Javier era demasiado astuto, seguramente por eso era un excelente jefe de seguridad. Claro que tampoco había nada malo en acostarse con Kate. De hecho, una aventura tendría mucho sentido y le daría credibilidad a su compromiso.

–Kate es… divertida.

Y su vida era últimamente tan aburrida.

El trabajo ya no era un reto. ¿Cuántos millones podía ganar un hombre? Duarte se consideraba un guerrero sin ejército.

Si hubiera crecido en San Rinaldo habría servido en el ejército, como su padre y su abuelo antes que él.

Qué irónico ser un multimillonario de treinta y cinco años y estar aburrido de la vida, se dijo.

–Además, mi compromiso con ella tranquilizará a mi padre. Ya sabes que quiere ver una nueva generación antes de morir.

–Lo que tú digas, amigo –Javier tomó un trago de agua mineral.

Ah, demonios. No podía esconderle la verdad a su amigo y tampoco podía escondérsela a sí mismo. Kate Harper le gustaba más de lo que era recomendable. Además, le había prometido a su madre que cuidaría de Enrique… ¿pero qué podía hacer contra sus problemas de salud?

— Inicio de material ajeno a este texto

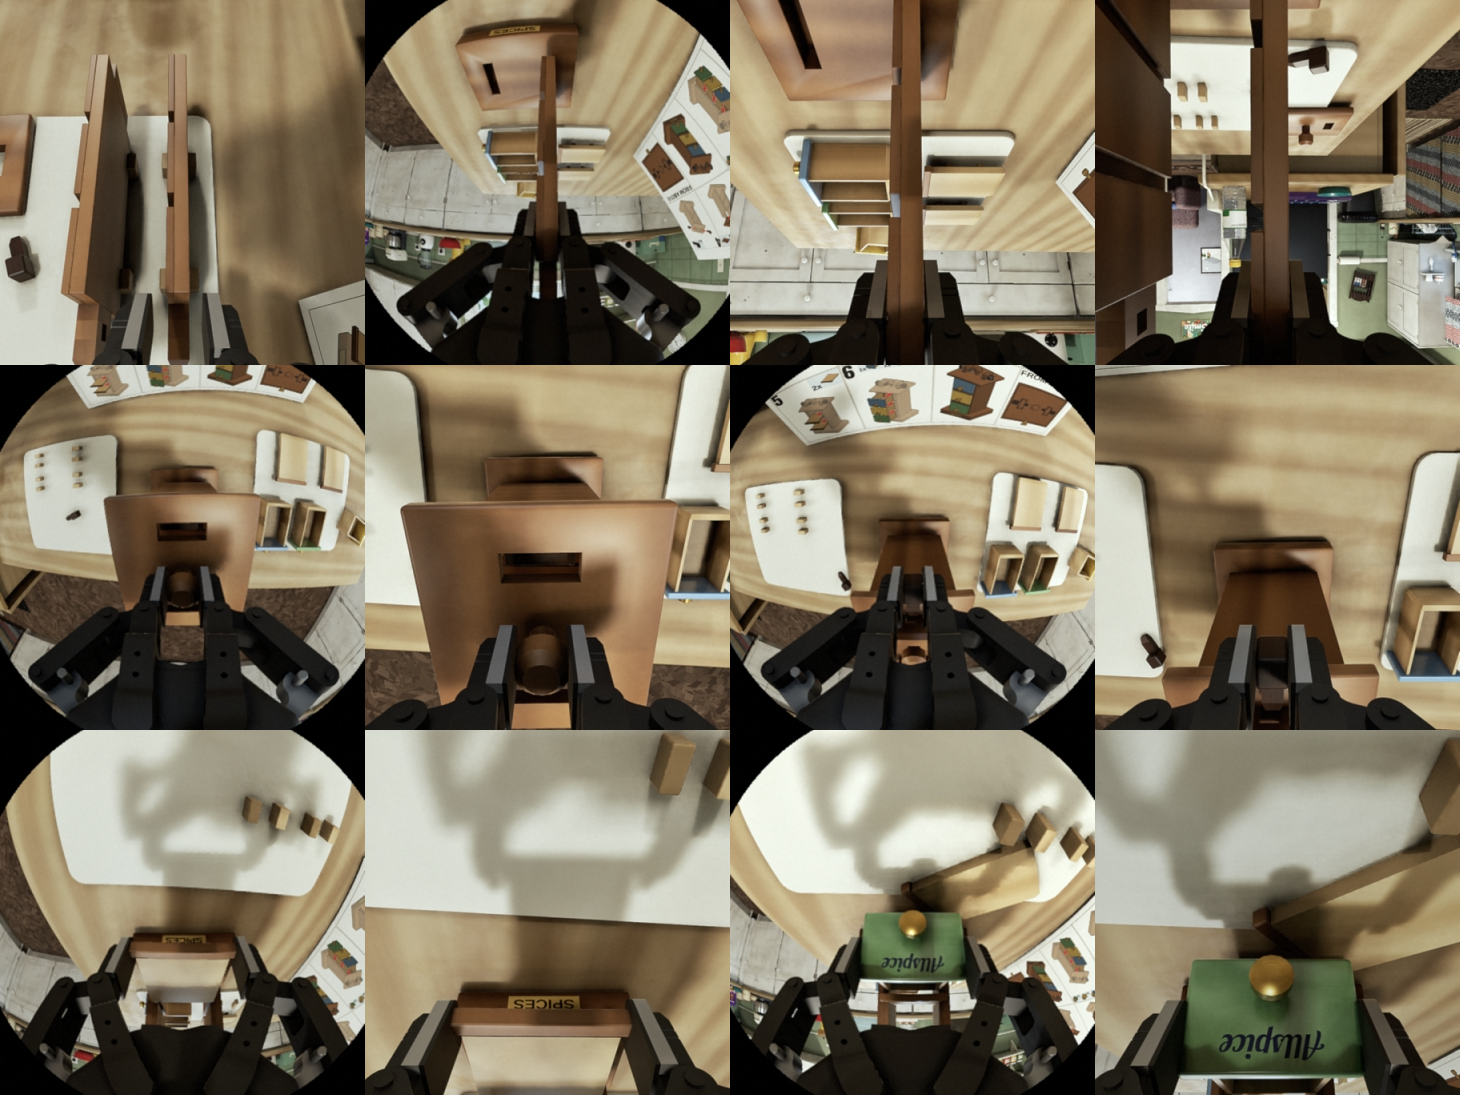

A veces se preguntaba por qué su madre se lo había pedido a él cuando Carlos era el mayor. Pero ella solía decir que era el soldado de la familia y Duarte haría lo que fuese para protegerlos. Lo mismo que haría Kate. Lo había visto en sus ojos cuando hablaba de su hermana.

Qué irónico que tuvieran objetivos similares, pero eso los convirtiera en enemigos.

Duarte se levantó y señaló la pantalla en la que se veía a Kate tomando su cena… con gran apetito, por cierto.

–Apaga esa pantalla. A partir de ahora, yo me encargo de Kate Harper.